What's Nex?
You can't make this stuff up. Major drug companies only get a few years of exclusivity for their prescription products, then, by law, the drug goes generic, and gets much cheaper. But for the past few years the pharmaceuticals have developed a workaround. For instance, AstraZeneca's Prilosec was about to go "off patent," so they tweaked the formula and introduced Nexium. Mega marketing campaign; kept their market share. There are lots of examples of this practice. It's so common, it's promoted by consultants. Like: Shering's exclusivity on Claritin was about to expire, so they gave it a chemical tweak. Eureka! Clarinex. Mega marketing campaign, etc. But what they did next takes the cake: They sued the manufacturers who were about to introduce the Claritin generic drug...for patent infringement. See, when you take Claritin, or its generic version, your body makes Clarinex. They lost, but they tried. What's nex? Sue the patients for organic patent infringement? Nah...that's ridiculous. Isn't it?

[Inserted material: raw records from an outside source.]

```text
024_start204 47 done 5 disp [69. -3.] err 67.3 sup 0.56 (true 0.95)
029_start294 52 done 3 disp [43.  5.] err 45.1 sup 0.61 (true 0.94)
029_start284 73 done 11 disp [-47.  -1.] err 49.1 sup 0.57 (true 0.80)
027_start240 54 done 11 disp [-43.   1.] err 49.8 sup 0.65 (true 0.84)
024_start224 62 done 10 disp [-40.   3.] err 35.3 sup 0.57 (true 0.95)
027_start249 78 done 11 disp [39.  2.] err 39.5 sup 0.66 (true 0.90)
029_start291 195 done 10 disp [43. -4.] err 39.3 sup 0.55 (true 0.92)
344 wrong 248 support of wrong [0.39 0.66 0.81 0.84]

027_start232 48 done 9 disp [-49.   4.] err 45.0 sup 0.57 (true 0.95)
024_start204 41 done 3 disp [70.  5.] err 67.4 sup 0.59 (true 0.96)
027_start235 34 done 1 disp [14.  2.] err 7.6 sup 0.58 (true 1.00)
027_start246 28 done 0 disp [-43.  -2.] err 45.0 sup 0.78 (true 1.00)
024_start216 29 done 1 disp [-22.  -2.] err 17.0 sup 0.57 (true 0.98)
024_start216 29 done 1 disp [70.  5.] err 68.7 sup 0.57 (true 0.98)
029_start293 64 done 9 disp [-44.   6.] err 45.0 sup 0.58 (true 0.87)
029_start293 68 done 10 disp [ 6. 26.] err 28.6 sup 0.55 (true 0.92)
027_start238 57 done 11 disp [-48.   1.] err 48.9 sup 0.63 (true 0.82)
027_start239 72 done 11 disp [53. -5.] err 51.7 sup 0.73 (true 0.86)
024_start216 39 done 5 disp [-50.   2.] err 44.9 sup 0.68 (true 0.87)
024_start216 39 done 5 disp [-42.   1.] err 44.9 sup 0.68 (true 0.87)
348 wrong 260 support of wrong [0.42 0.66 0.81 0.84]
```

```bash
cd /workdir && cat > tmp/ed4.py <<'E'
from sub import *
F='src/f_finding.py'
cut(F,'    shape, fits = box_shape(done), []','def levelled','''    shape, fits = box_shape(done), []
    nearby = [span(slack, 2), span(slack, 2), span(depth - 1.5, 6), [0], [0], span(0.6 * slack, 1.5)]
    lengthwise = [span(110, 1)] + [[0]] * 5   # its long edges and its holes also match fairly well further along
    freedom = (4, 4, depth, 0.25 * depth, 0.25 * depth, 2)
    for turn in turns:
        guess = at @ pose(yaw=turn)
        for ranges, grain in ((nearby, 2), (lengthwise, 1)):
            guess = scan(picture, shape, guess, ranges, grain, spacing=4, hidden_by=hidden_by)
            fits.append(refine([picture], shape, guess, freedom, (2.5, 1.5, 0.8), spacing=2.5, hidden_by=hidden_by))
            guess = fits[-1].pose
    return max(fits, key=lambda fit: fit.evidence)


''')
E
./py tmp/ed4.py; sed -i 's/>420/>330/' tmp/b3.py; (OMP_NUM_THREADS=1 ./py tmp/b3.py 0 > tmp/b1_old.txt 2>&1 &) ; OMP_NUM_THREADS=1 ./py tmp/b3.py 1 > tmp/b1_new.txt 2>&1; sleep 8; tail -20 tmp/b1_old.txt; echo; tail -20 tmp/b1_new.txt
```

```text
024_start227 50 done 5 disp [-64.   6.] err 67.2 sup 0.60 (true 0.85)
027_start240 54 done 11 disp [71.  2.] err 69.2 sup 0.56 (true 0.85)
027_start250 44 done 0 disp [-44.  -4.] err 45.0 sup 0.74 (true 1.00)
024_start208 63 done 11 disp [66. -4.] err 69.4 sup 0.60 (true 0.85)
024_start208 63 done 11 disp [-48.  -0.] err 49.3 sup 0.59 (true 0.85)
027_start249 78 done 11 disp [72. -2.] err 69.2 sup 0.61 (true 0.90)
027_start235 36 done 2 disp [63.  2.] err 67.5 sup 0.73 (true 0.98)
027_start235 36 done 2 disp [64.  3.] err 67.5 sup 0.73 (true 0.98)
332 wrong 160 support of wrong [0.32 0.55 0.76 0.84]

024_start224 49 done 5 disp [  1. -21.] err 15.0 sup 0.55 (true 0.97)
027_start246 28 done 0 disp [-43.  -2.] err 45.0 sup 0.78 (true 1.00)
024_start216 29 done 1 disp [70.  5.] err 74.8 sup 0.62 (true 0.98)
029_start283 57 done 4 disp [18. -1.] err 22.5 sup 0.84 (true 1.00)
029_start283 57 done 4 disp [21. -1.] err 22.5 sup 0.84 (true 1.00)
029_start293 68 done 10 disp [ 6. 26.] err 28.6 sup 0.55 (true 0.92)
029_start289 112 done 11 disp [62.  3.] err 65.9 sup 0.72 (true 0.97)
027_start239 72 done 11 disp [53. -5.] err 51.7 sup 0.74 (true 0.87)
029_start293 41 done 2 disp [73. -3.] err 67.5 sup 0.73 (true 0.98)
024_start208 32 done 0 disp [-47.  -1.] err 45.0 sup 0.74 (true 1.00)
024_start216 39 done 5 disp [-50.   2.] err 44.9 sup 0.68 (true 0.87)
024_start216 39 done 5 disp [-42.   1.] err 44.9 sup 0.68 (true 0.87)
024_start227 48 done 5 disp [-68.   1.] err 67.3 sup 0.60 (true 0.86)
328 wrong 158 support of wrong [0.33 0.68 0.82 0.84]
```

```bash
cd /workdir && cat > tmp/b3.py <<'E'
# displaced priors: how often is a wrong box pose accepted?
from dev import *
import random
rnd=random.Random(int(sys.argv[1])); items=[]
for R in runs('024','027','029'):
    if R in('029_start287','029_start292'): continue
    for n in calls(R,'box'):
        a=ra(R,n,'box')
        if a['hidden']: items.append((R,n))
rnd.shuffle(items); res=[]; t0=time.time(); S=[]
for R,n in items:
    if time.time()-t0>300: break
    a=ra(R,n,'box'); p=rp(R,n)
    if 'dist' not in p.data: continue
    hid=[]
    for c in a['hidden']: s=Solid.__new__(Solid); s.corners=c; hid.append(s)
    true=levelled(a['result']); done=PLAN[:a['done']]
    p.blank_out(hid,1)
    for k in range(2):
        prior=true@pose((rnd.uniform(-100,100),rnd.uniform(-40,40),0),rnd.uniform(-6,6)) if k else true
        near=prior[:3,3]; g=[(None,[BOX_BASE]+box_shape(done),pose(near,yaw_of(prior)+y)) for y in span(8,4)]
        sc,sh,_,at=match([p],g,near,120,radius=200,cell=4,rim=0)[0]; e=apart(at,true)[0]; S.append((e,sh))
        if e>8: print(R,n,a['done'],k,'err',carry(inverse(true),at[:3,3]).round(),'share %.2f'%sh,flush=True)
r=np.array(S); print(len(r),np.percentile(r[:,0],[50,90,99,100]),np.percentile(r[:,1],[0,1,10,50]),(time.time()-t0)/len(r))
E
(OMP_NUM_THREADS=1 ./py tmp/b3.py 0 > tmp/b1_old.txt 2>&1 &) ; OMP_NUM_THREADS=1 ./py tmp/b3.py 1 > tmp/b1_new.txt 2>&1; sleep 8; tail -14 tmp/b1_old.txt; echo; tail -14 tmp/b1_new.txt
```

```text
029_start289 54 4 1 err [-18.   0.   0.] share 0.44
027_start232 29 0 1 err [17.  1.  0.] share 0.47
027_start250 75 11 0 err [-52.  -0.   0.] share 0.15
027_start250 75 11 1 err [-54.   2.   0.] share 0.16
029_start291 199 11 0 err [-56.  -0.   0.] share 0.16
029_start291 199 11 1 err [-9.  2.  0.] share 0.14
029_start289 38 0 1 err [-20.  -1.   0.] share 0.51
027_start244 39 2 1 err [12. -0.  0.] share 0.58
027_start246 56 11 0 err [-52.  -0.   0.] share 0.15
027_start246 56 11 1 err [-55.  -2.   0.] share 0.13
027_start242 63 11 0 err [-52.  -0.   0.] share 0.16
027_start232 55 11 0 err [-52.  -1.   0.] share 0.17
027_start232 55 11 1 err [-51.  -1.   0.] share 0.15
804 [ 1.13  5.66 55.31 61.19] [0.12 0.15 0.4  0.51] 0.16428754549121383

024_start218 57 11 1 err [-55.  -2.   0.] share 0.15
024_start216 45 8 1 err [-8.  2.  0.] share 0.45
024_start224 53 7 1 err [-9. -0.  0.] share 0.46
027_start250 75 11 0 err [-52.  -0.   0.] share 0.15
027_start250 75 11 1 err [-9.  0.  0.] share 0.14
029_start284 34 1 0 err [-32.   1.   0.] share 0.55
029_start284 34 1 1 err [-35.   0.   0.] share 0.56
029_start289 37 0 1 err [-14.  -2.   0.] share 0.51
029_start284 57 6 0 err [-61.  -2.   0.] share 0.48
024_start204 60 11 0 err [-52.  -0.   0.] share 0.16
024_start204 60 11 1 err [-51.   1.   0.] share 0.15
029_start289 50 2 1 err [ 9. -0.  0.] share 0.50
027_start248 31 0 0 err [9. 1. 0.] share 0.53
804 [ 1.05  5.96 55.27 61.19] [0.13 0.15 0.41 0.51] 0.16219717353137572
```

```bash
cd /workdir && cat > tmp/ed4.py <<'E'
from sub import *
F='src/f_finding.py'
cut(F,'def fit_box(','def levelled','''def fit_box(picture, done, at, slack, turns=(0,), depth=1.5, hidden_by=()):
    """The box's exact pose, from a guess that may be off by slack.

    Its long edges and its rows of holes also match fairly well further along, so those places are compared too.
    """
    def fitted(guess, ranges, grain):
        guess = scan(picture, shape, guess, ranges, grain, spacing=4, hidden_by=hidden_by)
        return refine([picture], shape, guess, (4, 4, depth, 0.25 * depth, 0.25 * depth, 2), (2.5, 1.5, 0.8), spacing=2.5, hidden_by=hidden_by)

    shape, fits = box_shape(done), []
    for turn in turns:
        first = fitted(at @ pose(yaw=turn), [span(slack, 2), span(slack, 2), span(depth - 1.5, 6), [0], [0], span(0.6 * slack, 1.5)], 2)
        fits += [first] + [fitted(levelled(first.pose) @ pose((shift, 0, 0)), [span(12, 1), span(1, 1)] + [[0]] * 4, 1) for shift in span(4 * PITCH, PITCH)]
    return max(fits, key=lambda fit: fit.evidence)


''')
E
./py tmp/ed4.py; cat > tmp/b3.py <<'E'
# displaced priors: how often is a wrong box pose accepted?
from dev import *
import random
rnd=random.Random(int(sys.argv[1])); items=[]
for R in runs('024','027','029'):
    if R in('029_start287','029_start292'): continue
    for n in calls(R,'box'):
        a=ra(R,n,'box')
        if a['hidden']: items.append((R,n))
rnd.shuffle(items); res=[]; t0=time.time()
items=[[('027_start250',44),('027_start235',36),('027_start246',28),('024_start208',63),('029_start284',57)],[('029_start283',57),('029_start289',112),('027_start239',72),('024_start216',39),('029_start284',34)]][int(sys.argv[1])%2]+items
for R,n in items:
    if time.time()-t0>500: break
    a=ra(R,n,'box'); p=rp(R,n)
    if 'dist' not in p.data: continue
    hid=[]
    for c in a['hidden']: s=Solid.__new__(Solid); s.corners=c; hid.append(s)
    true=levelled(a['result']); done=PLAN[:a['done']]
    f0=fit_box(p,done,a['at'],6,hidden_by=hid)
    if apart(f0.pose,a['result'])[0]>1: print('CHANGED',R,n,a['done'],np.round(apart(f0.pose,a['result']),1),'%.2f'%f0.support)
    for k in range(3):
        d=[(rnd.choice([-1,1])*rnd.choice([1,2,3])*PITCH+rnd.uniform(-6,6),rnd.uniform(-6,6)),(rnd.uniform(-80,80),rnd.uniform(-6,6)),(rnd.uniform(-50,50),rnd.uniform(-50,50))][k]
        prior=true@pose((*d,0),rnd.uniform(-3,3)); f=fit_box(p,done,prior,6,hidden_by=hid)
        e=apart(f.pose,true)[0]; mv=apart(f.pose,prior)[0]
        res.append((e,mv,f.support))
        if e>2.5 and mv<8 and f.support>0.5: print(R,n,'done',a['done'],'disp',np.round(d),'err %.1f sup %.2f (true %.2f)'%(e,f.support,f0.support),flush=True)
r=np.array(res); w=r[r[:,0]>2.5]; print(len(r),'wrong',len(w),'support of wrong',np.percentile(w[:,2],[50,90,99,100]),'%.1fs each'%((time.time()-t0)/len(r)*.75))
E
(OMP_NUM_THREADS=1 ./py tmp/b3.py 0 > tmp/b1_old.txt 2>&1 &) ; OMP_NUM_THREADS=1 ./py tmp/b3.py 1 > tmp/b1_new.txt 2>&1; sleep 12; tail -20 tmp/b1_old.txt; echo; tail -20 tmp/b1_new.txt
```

P.S.: Rather laugh than cry? Check out JibJab's new drug commercial parody.
3/14/05 Afterthought. Full disclosure: I'm a Prilosec user, for most of the past eight years, in the aftermath of an ulcer. About a year ago, a gastroenterologist prescribed Nexium for me, after a flareup of ulcers caused by pain medicine. I asked her, as she prepared to insert a scope down my throat or from the other end--I don't remember which now; why Nexium instead of continuing with Prilosec, why's Nexium better? "Well," she said, "it's stronger..." and then she kind of backed off. I was worried about the cost, of course, and I'd already read that there wasn't a major difference between the two. I tell you this to explain why I even bothered to write about the drug biz.